Le législateur des sociétés prévoit-il des sanctions expresses pour la société négligente ou ses organes d'administration ? Non, vous n'aurez pas d'amende ou ne serez pas dissous de plein droit, mais cela reste néanmoins risqué.
Le simple fait qu'un certain nombre de modifications deviennent automatiquement applicables (comme par exemple la dénomination SRL au lieu de SPRL) n'est nullement un sauf-conduit pour repousser la modification statutaire aux calendes grecques.
Modification statutaire et planification successorale
Mais ce n'est pas seulement le droit des sociétés qui a changé ces dernières années. Le droit des régimes matrimoniaux et la fiscalité (notamment concernant les donations) ont aussi changé. Des schémas établis depuis des années en planification successorale méritent une révision. Le CSA offre de nombreuses possibilités et instruments supplémentaires en matière de planification successorale. Ainsi, le CSA crée enfin un cadre légal pour les droits de l'usufruitier . Lors de donation des actions avec réserve d'usufruit, il peut être prévu statutairement que tant le droit de vote que les flux de dividendes restent chez l'usufruitier. Ainsi, les donateurs (parents) peuvent garder le contrôle et le droit au dividende, mais après leur décès les enfants (nus-propriétaires) sont en sécurité au niveau des droits de succession. Aussi avec le droit de vote multiple , qui peut maintenant aussi être appliqué dans la SRL et SC, des structures de contrôle utiles peuvent être développées.

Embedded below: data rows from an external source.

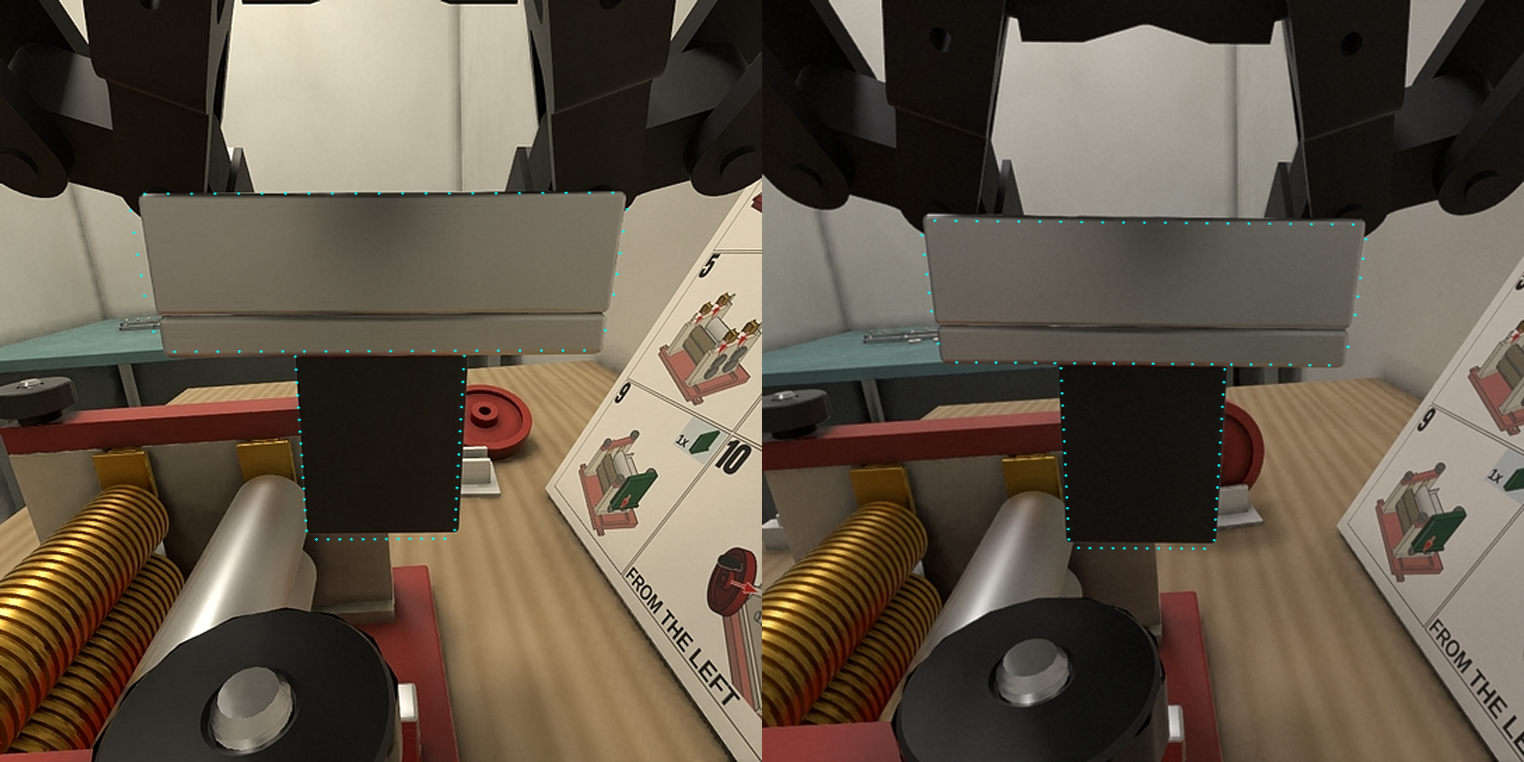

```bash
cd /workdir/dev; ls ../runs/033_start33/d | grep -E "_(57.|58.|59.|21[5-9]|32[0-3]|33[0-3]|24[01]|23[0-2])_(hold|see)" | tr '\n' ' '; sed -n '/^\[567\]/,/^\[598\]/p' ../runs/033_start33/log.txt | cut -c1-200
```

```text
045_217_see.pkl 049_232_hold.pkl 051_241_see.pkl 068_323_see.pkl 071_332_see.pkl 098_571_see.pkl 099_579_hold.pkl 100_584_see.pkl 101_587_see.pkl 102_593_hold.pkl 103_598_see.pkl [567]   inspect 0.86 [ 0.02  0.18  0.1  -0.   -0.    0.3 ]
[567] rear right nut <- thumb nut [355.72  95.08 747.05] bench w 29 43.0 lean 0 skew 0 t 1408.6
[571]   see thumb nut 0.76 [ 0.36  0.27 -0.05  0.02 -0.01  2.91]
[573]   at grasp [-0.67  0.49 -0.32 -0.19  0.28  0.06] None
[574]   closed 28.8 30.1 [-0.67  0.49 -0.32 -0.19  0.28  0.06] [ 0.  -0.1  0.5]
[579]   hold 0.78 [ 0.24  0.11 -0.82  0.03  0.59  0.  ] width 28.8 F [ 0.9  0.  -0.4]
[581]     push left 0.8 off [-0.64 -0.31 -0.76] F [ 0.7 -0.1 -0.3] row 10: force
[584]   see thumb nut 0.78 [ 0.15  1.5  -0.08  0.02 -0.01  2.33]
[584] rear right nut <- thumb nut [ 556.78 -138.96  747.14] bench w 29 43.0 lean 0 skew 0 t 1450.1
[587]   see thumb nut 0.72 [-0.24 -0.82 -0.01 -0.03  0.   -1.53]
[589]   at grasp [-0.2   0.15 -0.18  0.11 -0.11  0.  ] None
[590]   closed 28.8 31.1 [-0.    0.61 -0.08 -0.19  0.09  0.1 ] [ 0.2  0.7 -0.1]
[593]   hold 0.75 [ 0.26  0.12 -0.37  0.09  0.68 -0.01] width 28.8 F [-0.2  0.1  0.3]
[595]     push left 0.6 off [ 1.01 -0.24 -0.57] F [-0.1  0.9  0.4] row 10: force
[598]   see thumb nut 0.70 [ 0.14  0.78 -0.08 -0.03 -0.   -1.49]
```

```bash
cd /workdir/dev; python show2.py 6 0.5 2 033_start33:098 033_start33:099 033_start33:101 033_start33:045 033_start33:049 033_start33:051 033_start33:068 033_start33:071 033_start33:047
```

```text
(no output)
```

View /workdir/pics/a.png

En bref, l'adaptation des statuts peut parfaitement s'inscrire dans une planification successorale moderne, souvent taillée sur mesure simple moyennant adaptation de vos statuts.
AVERTISSEMENT: Cet article a été publié/modifié pour la dernière fois le 06/10/2023 et a été rédigé conformément à la législation, la jurisprudence, la doctrine juridique et les interprétations en vigueur à ce moment-là. Depuis cette date, des changements peuvent avoir eu lieu rendant cet article potentiellement obsolète.